2.5 The Exclusion of Women from Water Management
The central role of women in water management is often overlooked by community management strategies and women themselves have little to no participation in community water distribution and management decisions (UN Water, 2006; Swyngedouw, 2013). In much of SSA, women’s involvement in the sustainable development and management of water is limited by existing gender inequality and women’s time constraints (Panda, 2007). Furthermore, women are hampered by unequal access to economic resources, information and technology (UN Women, 2015a). A UN report (2012) found that the involvement of women in water policy decisions was ‘time-consuming and unpopular’ within communities. Singh (2006) goes further to explain that women are ‘discouraged by and disinterested in the decision-making process’. Additionally, Husbands often view their wives’ involvement in such activities as interfering with their domestic responsibilities and discourage or disallow them from participating (Singh, 2006). Roy and Crow () suggest significant barriers faced by women are the civil codes and legislation that limit women’s land and property rights, and in turn their water rights.

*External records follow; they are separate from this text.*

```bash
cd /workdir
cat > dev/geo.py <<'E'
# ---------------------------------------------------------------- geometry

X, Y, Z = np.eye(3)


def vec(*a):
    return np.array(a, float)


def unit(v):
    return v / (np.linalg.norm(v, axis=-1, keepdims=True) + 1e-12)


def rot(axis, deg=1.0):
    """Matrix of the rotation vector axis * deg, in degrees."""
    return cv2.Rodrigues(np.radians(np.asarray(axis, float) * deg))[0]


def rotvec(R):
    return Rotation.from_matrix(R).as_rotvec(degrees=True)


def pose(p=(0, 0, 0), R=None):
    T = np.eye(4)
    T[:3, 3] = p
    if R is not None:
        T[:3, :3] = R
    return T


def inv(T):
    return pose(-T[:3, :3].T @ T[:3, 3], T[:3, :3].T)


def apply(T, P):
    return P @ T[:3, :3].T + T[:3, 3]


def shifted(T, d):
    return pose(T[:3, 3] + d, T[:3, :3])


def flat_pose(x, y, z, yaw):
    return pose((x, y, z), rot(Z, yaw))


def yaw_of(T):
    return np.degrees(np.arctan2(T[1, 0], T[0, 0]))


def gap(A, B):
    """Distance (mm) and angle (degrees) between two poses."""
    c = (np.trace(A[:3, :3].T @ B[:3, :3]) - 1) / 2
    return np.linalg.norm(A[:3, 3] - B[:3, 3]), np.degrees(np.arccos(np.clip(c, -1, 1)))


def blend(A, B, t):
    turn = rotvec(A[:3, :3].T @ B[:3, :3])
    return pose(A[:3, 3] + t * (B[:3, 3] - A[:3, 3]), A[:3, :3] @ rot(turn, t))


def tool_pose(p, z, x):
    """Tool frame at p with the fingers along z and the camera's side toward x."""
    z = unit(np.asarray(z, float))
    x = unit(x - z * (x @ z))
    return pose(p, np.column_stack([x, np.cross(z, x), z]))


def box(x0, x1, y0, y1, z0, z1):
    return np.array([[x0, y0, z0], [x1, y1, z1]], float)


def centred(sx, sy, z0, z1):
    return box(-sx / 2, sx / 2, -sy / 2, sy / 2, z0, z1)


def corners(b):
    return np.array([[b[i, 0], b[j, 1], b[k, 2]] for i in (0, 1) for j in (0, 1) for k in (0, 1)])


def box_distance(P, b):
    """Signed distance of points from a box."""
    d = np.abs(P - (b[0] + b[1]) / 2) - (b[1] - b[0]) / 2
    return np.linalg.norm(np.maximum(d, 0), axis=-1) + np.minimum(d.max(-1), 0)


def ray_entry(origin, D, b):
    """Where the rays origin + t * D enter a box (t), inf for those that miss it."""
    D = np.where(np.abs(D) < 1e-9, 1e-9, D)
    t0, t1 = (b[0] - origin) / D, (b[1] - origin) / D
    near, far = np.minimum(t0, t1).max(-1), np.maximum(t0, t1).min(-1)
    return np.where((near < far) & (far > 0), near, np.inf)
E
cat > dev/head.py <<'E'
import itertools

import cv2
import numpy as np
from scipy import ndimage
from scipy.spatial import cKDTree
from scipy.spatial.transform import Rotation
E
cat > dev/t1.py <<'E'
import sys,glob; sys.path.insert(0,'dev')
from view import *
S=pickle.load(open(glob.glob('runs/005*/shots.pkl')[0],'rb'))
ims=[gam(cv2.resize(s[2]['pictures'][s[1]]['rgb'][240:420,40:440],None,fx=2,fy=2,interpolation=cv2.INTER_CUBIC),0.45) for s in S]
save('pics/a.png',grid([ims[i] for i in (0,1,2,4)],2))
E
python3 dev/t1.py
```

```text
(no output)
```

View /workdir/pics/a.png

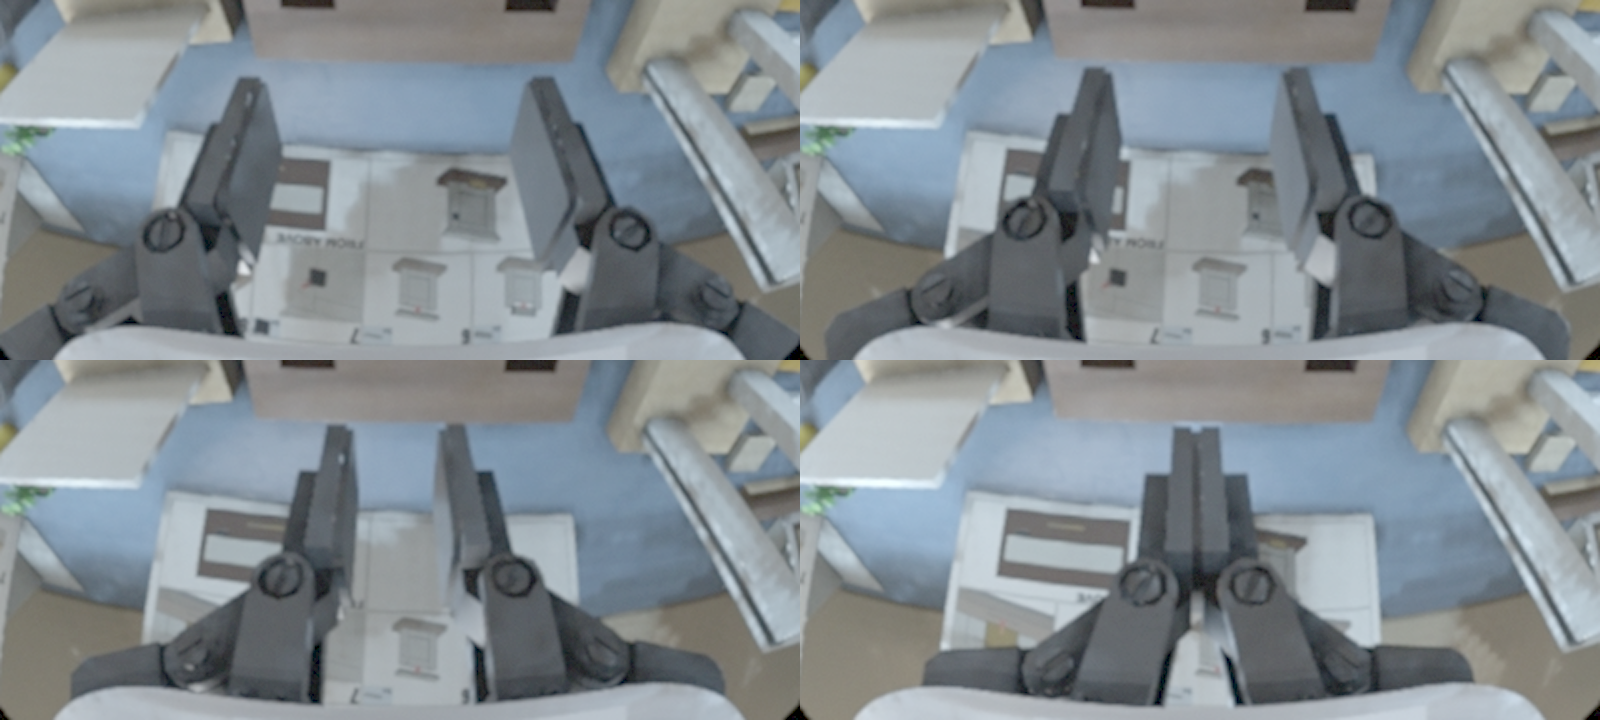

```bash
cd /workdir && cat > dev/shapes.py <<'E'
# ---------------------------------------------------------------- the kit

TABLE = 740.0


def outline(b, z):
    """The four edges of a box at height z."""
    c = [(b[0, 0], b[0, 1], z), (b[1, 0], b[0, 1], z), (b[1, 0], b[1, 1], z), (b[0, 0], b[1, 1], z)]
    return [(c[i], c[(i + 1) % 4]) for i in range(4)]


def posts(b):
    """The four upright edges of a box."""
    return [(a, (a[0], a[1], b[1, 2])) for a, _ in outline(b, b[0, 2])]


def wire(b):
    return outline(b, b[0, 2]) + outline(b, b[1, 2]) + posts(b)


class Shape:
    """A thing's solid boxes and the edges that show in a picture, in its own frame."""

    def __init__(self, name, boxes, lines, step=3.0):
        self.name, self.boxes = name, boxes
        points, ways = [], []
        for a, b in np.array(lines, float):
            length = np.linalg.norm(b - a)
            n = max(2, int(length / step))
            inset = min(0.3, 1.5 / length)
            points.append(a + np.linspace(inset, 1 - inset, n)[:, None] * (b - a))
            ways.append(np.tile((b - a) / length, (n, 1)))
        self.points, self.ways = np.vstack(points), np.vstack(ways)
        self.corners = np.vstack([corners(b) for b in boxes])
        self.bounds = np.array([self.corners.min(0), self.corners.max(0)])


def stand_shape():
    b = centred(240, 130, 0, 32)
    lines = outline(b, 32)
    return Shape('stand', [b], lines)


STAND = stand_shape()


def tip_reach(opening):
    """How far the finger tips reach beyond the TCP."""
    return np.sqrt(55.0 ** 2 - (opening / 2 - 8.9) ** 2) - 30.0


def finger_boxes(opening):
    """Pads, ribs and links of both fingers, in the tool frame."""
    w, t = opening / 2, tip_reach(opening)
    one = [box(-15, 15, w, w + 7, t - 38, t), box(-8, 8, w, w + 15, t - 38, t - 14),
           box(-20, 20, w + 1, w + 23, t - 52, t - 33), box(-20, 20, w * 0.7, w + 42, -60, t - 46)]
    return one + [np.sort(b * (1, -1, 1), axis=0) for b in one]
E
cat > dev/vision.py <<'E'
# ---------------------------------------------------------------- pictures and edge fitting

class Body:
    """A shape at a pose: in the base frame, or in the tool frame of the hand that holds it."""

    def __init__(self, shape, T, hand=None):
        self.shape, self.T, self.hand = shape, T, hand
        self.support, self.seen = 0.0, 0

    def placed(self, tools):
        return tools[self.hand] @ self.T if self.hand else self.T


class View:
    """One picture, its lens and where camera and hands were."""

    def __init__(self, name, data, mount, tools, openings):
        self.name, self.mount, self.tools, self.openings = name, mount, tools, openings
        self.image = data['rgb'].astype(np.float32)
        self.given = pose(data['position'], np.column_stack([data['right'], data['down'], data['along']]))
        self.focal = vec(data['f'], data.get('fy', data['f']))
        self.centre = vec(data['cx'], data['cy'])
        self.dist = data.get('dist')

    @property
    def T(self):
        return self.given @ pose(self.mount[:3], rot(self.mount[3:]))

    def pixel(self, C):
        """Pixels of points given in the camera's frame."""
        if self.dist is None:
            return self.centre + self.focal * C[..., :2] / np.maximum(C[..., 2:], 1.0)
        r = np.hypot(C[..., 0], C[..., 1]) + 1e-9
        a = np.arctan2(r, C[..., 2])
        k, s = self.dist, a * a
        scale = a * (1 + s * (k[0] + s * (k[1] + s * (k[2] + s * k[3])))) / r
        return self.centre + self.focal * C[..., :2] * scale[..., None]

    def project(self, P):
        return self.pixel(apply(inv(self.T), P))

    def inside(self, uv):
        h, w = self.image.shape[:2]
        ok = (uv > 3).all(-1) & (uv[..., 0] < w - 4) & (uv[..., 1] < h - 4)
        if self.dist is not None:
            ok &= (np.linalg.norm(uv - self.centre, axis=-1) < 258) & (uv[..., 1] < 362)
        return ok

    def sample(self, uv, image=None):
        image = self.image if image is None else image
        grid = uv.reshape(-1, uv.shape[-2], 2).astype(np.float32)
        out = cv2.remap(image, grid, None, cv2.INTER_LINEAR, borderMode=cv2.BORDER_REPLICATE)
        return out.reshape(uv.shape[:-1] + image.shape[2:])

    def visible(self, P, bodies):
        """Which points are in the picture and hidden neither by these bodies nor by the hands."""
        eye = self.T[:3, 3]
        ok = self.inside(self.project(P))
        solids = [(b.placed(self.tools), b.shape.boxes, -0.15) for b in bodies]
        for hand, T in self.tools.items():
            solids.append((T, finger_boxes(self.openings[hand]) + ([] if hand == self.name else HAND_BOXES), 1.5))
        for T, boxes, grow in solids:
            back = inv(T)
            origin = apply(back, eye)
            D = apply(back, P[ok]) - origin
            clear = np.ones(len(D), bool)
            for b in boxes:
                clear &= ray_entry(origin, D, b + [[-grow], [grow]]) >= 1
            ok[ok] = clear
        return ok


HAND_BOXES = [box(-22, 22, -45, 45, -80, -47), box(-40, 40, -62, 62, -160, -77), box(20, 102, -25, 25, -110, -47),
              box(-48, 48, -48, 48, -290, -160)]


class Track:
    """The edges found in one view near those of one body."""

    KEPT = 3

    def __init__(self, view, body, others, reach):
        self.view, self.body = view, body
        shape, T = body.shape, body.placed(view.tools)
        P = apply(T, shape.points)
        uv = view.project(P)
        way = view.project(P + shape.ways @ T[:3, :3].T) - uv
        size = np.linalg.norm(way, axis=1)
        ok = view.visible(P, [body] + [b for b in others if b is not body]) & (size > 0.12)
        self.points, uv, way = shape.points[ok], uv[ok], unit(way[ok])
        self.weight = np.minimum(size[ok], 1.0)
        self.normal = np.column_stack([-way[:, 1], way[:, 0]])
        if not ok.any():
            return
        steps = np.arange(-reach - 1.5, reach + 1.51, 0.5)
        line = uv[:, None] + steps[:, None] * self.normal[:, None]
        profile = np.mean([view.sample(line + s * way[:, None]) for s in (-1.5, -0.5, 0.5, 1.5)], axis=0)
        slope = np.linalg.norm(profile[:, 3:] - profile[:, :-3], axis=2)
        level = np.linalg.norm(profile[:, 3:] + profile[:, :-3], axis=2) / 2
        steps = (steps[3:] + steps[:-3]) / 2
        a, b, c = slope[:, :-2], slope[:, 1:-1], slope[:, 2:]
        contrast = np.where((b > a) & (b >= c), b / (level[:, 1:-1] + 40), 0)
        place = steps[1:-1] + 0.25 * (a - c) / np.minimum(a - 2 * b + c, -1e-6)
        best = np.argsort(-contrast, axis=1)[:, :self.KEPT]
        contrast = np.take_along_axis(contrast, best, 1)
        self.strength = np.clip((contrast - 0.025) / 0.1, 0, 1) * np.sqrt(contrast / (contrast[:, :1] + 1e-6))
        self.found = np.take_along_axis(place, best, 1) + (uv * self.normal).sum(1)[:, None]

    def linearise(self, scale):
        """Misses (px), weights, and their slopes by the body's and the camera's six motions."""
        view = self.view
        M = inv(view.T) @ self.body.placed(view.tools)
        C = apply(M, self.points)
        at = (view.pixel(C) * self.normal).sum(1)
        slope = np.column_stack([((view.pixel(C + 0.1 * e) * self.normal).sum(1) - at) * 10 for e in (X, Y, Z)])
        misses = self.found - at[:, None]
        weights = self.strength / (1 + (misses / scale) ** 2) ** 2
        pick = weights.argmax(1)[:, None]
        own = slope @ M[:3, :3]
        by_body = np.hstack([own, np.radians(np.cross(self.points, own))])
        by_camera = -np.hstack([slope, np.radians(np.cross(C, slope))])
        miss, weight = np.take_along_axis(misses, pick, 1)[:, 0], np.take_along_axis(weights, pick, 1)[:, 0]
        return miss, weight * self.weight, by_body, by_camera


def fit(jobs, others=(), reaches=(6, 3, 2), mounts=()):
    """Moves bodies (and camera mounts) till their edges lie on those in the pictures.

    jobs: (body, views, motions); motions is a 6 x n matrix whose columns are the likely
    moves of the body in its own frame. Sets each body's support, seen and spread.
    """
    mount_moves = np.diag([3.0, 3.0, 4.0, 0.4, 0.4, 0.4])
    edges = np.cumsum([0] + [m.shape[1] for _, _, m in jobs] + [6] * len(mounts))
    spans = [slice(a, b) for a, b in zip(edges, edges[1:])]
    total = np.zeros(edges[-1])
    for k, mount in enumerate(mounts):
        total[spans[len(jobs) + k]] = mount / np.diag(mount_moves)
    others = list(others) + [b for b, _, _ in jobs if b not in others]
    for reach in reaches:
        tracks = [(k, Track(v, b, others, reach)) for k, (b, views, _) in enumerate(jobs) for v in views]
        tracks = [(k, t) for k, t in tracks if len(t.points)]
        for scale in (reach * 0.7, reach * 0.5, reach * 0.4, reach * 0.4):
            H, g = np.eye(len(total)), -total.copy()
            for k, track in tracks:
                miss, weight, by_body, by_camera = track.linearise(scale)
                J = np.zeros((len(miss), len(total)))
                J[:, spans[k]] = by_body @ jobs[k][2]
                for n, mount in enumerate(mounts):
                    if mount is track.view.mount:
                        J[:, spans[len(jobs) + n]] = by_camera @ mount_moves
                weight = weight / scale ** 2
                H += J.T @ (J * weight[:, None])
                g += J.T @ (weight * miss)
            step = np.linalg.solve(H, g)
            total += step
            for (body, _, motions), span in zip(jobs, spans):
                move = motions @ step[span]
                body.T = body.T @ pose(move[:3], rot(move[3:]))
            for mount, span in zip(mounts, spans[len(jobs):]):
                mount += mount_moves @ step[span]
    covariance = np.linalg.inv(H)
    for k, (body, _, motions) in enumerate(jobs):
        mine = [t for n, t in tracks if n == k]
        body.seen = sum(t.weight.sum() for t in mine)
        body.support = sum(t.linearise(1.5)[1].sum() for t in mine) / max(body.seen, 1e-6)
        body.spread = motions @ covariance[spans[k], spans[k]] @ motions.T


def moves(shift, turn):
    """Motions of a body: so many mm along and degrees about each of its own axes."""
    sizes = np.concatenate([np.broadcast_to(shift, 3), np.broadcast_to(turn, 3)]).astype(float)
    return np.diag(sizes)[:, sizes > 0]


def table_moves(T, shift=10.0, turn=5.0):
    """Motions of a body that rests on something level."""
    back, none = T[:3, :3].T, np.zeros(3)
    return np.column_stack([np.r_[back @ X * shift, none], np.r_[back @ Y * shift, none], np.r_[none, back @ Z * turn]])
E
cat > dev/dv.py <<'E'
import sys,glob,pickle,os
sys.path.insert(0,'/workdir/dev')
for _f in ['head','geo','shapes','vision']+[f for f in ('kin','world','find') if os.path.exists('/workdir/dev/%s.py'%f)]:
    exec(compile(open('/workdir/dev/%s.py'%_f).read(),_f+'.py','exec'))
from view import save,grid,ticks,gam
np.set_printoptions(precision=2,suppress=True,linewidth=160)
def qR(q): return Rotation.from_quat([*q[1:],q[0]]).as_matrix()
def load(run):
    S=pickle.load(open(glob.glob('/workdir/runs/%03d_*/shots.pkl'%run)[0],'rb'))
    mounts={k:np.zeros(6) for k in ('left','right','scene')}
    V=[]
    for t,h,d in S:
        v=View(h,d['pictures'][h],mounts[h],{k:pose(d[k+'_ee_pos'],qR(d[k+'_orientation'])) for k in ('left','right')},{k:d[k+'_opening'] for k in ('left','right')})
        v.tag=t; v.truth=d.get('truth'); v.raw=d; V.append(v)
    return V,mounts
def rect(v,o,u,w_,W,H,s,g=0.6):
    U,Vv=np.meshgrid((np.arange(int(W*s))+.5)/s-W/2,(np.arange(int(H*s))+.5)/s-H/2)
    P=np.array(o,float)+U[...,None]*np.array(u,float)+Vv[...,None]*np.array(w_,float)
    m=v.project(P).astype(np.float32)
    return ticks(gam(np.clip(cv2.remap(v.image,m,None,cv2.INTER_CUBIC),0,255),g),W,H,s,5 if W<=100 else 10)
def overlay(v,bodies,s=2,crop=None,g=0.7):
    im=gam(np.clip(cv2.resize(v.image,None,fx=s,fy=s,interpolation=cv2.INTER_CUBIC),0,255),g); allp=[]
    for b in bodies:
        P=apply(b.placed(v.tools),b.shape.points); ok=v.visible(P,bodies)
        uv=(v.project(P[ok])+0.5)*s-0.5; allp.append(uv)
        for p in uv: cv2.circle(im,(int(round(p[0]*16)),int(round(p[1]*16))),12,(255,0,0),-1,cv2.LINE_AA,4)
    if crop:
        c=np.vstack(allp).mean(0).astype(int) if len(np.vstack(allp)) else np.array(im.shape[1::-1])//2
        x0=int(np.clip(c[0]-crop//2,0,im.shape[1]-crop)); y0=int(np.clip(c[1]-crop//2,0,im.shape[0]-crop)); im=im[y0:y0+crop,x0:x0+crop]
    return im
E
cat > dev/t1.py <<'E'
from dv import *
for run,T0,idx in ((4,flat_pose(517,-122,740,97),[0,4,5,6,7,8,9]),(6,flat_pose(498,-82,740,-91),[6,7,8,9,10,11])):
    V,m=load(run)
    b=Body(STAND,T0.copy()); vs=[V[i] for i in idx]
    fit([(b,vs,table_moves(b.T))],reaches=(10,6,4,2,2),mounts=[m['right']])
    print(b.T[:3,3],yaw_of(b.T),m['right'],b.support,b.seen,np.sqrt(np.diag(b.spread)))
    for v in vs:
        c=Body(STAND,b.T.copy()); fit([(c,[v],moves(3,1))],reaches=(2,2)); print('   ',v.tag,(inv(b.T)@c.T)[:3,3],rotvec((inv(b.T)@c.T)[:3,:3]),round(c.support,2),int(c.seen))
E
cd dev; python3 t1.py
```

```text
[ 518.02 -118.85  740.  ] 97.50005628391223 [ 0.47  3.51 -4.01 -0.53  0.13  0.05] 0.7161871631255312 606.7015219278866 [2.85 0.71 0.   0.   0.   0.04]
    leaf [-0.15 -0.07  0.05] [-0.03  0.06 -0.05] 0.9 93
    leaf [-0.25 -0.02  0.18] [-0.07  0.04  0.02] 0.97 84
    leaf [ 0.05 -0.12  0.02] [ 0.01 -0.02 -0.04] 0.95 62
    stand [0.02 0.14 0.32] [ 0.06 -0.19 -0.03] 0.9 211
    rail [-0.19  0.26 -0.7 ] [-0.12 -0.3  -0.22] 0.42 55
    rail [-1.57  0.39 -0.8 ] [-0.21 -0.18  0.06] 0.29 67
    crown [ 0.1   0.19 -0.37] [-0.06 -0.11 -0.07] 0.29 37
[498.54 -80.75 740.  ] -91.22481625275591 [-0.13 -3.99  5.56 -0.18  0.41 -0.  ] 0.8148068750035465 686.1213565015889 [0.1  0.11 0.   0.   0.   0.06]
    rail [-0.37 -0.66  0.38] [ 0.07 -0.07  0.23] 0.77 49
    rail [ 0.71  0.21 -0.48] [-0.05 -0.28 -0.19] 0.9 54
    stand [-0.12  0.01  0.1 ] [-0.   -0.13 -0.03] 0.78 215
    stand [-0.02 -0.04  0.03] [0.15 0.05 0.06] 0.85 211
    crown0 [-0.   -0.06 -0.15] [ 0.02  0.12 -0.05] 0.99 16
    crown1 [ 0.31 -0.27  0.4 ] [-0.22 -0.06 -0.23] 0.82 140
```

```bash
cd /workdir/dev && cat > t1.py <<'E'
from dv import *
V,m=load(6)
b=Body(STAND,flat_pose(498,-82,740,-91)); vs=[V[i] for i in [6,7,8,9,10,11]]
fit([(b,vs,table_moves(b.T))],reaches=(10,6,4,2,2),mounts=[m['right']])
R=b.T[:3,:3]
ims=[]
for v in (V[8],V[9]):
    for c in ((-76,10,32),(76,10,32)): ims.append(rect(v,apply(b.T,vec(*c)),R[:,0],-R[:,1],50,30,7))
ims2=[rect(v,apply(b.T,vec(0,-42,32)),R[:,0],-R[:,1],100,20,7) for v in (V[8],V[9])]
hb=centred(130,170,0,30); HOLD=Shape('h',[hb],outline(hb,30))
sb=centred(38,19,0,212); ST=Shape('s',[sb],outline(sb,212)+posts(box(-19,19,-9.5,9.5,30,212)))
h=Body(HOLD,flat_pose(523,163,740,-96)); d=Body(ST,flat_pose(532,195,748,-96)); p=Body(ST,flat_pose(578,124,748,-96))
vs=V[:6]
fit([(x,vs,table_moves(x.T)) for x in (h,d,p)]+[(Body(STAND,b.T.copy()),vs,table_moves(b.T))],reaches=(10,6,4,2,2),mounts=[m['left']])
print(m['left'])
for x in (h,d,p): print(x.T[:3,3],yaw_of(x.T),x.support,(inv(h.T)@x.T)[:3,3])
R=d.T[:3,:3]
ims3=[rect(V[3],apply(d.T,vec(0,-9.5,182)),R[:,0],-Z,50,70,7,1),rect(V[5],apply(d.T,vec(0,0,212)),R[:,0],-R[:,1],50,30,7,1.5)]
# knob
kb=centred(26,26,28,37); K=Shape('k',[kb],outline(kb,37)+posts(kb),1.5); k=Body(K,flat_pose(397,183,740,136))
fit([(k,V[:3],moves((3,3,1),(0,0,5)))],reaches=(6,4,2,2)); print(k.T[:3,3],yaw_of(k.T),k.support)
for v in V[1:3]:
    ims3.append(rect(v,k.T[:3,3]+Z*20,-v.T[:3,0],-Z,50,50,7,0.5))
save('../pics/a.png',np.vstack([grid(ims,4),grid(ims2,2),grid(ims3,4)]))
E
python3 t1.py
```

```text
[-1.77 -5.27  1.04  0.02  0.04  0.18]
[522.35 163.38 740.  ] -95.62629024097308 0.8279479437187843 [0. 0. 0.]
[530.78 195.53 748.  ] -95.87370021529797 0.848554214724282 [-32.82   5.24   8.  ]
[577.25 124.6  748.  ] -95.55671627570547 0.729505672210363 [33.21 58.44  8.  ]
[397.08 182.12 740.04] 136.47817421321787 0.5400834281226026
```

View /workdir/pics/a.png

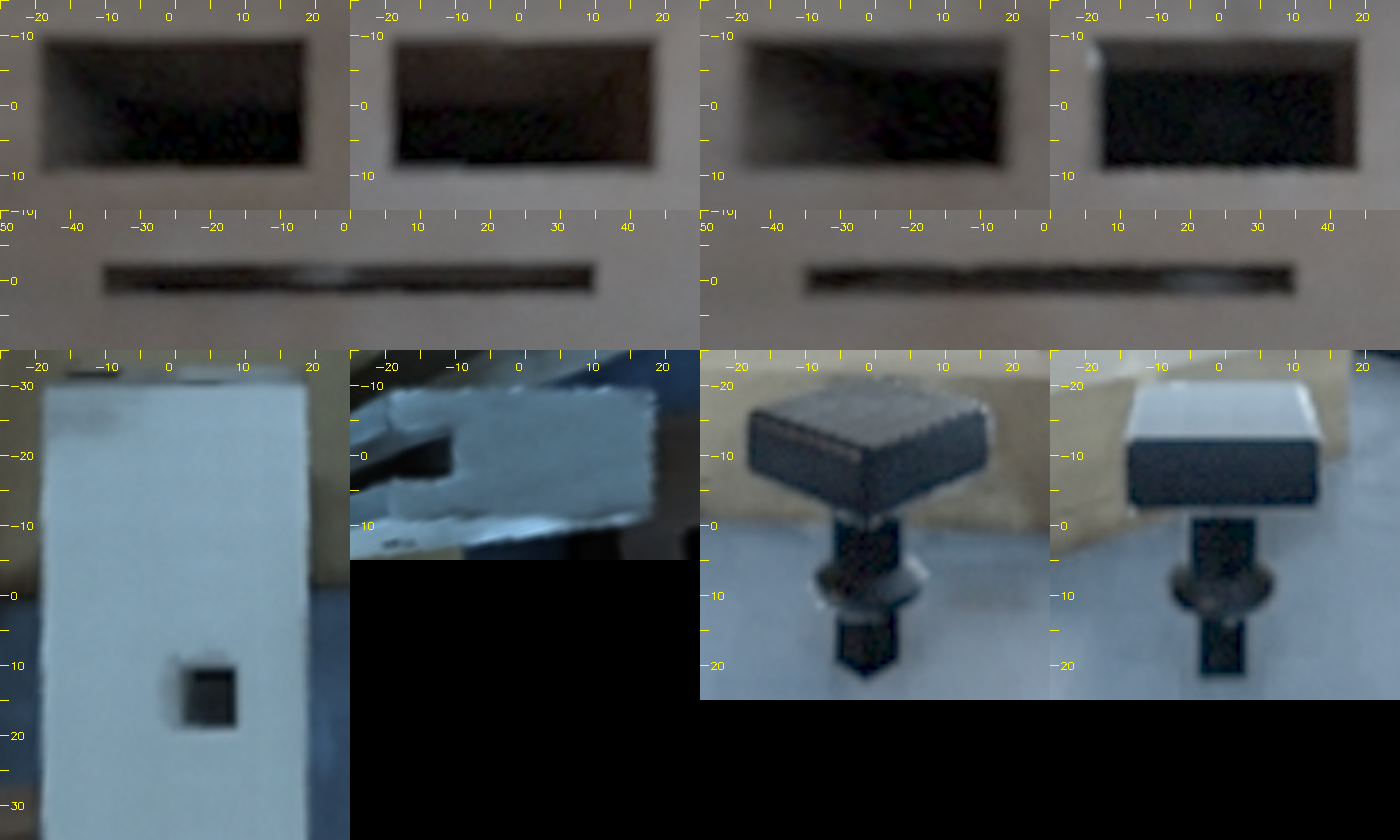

2.6 Strategies/Policies Attempting to Integrate Women into Water Management
Equitable access to water can empower women and help to confront gender inequality (UN Women, 2015b). Evidence from the World Bank has shown water projects are six to seven times more effective when they involve women in their setting-up and management (UNICEF, 2010). Encouraging the participation of women in decision-making, and addressing gender imbalances within communities, are the first steps in many inclusion strategies to advance community well-being (Singh, 2006; Panda, 2007; Ivens, 2008; Faeth and Weinthal, 2012). Non-Government Organisation (NGO) action programmes have trained women in South Africa, Lesotho and Uganda in water-related careers, as well as to locate water sources and repair pumps (UN Water, 2006). WILL ADD ANOTHER SENTENCE IN HERE ON ANOTHER STRATEGY. Whilst some believe the issues of water collection are rooted in power, poverty and inequality (Harris, 2006; Mganda and Petit, 2011), Ray (2007) highlights the reality that poverty reduction, or better access to water, does not ensure the greater wellbeing of all women.
2.7 Synthesis
The literature review identifies the specific consequences of the task of water collection providing useful variables for this research. The large number of studies citing women as primary water collectors, and differing results on women’s water collection times, allows a meaningful comparison for the results of this study.